The selection includes most of what is worth reading in this field. The Odyssey is the perfect counterpoint to the Iliad, blending fantasy and realism in a broader view of the heroic world, and building up to the dramatic climax of Odysseus's revenge against the suitors of Penelope. Hesiod's Theogony describes how the Olympian order of things under Zeus's rule came into being. His Works and Days makes a powerful moral statement about the justice of the gods, combining this with practical advice on how to live. Hesiod's theology was a major influence on later Greek thought, and his Works and Days helped to inspire Virgil's Georgics. The Homeric Hymns praise the Olympian gods in shorter narrative poems, which chart their birth and exploits, and their impact on human society in myth and cult. Their style is a delightful blend of gravity and charm. The fragments of the Epic Cycle fill in the background to Homer and Hesiod, giving us a wider view of the early epic tradition.
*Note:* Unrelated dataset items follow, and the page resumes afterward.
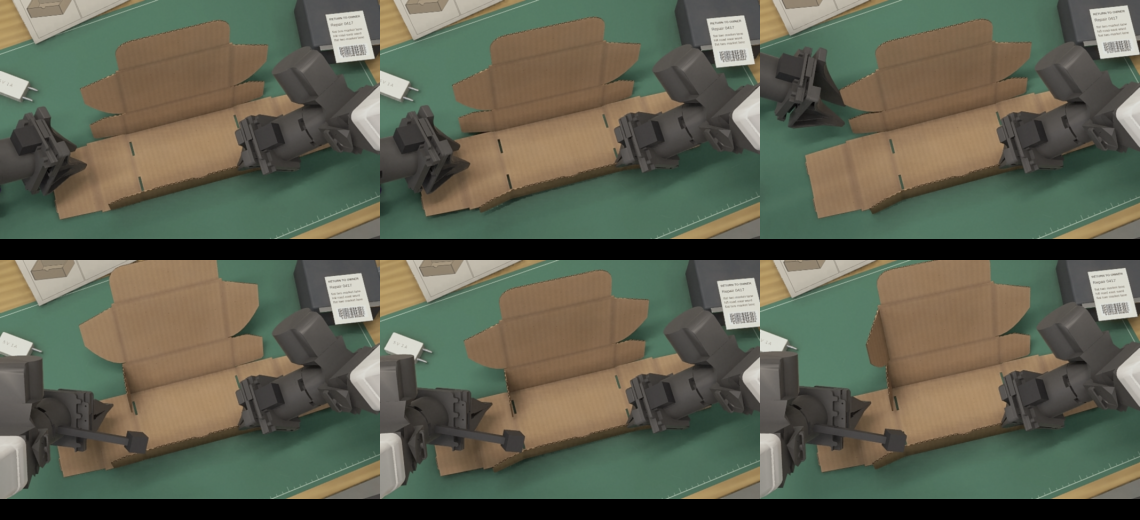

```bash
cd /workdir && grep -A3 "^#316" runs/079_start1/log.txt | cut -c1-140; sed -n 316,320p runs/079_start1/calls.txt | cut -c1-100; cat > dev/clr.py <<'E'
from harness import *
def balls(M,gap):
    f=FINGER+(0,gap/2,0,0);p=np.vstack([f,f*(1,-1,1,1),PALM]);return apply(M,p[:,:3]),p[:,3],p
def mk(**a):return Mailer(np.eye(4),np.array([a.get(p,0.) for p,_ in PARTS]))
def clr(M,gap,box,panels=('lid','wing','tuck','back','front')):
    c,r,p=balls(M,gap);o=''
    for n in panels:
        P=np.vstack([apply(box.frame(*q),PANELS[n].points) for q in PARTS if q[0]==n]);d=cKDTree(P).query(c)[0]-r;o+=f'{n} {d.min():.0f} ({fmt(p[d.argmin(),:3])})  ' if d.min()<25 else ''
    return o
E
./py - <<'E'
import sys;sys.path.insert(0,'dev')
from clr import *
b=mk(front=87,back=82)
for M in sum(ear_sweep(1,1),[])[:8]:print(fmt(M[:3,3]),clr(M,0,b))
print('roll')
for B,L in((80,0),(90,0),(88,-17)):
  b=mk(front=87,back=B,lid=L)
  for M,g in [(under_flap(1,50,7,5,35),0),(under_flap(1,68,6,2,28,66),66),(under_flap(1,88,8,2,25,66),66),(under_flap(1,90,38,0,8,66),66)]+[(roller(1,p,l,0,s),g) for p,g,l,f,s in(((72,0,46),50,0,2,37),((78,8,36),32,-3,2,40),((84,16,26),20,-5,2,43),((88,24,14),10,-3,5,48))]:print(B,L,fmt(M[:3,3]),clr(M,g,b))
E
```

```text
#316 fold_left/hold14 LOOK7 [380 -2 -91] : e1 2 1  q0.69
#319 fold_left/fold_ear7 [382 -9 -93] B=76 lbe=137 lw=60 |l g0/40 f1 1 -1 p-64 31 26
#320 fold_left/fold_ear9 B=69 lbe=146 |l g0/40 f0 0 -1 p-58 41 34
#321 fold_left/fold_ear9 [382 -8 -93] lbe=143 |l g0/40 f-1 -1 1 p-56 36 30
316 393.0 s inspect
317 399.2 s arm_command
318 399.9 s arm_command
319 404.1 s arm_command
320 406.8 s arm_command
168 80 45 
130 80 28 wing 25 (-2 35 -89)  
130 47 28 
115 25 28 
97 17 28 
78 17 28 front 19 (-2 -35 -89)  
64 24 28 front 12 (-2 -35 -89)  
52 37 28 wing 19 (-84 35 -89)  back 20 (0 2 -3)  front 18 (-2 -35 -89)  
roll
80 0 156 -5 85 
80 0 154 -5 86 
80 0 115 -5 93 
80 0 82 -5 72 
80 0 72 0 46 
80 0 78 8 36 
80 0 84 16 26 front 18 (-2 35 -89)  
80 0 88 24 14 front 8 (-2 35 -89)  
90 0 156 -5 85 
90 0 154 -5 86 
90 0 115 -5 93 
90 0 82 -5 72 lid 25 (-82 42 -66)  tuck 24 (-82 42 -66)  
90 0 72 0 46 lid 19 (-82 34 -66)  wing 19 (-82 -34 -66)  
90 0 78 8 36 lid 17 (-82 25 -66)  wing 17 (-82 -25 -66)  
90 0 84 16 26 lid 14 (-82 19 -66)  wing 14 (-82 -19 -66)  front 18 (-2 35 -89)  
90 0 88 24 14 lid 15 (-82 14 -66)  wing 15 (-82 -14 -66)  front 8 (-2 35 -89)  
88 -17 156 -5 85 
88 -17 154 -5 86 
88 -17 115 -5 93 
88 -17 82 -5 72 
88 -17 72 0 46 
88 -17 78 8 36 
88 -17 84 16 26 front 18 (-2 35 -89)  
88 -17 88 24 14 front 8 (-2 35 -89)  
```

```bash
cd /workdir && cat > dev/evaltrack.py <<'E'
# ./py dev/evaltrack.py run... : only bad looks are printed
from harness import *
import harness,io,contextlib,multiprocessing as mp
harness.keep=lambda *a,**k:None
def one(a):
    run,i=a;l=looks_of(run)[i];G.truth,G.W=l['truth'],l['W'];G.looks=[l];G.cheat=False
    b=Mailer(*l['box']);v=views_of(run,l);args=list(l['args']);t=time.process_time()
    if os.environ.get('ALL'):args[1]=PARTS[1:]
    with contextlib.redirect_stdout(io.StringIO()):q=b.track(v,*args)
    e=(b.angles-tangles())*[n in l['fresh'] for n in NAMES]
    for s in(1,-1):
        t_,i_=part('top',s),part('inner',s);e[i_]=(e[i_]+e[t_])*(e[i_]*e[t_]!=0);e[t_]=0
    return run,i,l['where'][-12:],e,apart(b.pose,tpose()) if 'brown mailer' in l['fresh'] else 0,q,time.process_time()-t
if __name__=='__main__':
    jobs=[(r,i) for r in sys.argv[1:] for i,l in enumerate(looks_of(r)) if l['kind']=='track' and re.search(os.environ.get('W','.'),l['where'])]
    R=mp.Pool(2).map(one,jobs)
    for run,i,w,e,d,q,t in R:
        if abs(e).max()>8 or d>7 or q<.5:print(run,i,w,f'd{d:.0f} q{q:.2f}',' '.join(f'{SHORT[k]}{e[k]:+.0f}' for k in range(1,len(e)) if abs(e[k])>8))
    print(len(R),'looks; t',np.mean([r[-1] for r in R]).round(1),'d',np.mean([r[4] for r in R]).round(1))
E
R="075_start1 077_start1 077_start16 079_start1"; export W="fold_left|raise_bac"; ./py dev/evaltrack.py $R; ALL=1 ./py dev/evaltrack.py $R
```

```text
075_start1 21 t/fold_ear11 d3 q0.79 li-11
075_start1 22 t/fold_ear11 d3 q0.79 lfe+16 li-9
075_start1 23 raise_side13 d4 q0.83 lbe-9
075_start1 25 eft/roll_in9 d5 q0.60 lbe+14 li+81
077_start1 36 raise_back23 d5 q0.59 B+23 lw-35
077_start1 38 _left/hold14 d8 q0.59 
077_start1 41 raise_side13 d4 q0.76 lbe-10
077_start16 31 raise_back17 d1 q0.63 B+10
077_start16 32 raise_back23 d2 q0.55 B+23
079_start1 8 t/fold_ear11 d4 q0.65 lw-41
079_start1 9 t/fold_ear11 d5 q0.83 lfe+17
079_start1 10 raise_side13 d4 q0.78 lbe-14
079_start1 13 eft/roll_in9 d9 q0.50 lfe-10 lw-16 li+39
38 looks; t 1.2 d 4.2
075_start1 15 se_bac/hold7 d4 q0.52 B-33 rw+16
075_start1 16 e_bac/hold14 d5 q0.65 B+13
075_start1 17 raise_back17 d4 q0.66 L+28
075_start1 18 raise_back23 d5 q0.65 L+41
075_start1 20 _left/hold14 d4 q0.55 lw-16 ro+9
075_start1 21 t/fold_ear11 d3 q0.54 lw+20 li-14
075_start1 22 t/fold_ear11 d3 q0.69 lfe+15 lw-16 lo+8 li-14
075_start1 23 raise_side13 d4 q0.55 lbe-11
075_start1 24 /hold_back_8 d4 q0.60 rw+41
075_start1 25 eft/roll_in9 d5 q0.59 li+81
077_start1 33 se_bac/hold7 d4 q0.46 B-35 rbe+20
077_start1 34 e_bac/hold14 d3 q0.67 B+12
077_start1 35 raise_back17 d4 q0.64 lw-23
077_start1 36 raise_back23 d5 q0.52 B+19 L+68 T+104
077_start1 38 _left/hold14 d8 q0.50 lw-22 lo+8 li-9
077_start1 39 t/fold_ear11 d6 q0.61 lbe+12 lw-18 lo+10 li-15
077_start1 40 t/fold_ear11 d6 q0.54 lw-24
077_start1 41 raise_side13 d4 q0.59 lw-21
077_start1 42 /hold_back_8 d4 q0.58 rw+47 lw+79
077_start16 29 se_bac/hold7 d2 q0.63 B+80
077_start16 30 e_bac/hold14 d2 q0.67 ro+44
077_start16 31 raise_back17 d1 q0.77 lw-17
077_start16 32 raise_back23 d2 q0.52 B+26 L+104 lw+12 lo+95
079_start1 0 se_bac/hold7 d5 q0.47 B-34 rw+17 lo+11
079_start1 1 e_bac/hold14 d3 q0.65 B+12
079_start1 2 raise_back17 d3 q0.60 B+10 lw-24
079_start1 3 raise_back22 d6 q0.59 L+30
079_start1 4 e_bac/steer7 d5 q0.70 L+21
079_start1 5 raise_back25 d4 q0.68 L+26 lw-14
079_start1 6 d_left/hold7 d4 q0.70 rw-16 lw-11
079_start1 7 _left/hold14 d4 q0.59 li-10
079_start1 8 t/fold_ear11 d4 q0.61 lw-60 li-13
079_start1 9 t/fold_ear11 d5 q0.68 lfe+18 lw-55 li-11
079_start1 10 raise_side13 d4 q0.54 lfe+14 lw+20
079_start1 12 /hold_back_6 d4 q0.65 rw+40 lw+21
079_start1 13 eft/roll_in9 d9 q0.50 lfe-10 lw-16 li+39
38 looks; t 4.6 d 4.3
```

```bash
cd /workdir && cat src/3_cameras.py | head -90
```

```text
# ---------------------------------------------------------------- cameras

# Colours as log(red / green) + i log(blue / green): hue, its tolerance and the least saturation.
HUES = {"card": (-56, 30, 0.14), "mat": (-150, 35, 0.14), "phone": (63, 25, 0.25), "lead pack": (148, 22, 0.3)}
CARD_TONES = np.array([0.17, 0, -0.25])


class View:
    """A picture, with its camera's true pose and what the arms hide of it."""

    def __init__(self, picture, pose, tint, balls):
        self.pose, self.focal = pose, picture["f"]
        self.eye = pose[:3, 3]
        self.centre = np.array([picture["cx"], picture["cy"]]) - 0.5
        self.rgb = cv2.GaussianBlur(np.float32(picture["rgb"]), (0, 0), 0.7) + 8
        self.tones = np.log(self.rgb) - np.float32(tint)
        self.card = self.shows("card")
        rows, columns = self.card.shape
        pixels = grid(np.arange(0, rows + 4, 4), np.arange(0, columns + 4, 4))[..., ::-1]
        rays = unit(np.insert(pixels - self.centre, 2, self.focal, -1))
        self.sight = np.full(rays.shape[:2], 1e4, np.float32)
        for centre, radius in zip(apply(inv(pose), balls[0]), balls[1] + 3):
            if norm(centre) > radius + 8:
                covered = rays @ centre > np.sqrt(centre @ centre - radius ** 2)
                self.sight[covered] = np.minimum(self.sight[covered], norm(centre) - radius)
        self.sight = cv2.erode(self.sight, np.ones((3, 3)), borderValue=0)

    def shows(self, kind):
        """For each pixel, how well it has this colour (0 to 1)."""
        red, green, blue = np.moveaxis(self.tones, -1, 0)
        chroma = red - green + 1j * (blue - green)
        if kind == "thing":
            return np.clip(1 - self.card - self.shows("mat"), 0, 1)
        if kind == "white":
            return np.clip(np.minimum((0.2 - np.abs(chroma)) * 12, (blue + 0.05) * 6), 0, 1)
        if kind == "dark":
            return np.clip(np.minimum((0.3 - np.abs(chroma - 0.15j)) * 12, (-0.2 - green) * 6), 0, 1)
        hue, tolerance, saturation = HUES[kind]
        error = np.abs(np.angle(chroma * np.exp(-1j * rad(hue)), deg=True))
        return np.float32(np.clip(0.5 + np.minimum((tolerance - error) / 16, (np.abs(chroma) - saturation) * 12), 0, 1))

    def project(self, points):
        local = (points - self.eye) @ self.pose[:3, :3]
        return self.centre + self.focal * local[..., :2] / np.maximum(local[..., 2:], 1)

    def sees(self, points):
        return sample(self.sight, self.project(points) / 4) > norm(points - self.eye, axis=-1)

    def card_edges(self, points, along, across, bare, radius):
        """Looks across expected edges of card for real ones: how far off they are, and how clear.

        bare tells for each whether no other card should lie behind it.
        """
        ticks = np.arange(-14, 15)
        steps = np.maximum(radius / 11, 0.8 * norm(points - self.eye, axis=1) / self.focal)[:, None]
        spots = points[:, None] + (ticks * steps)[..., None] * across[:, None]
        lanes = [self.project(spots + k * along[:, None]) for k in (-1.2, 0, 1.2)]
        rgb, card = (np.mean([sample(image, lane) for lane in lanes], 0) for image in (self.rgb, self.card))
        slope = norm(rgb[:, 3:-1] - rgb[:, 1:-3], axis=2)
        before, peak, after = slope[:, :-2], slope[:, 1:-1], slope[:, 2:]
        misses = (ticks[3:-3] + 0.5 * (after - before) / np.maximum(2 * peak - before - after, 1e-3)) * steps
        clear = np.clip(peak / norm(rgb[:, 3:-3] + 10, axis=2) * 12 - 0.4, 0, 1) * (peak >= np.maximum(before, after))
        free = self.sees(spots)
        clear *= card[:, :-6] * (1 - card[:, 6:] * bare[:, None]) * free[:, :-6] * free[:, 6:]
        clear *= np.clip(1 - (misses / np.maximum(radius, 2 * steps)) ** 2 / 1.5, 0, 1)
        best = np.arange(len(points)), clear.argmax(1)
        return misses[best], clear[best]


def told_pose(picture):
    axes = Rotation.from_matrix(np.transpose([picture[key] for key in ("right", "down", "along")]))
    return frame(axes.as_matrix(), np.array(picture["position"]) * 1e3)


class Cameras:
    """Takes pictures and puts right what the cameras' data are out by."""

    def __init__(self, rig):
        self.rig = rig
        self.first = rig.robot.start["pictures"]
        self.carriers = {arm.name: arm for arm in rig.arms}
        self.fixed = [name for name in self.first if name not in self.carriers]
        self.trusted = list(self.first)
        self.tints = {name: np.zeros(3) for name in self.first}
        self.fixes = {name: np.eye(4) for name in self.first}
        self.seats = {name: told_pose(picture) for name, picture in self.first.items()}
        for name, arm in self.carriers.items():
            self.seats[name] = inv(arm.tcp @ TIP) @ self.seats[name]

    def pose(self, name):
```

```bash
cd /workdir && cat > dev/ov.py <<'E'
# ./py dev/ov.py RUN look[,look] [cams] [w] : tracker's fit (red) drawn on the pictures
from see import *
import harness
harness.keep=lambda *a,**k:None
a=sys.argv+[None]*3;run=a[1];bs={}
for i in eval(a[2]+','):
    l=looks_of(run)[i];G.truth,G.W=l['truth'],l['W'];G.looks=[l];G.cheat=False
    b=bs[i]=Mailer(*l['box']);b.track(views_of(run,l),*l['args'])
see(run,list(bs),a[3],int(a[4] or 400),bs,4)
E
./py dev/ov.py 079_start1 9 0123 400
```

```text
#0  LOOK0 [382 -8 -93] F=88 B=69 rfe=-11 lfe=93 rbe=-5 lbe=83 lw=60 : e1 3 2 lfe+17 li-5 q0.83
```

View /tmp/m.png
Major themes of this poetry are the moral and religious framework of the world, crime and punishment, the nature of the gods and man's relationship to them, and the limits of human achievement.

Preliminary reading: Odyssey: translation in verse by R. Fagles (New York 1996); translation in prose by E. V. and D. C. H. Rieu (Penguin 1991); Jasper Griffin, The Odyssey (Cambridge 1987). Hesiod: translations by M. L. West (Oxford 1988), or H. G. Evelyn-White (Loeb 1936). Homeric Hymns: translations by A. N. Athanassakis (Johns Hopkins 1976) or H. G. Evelyn-White (Loeb 1936). Malcolm Davies, The Epic Cycle (Bristol 1989).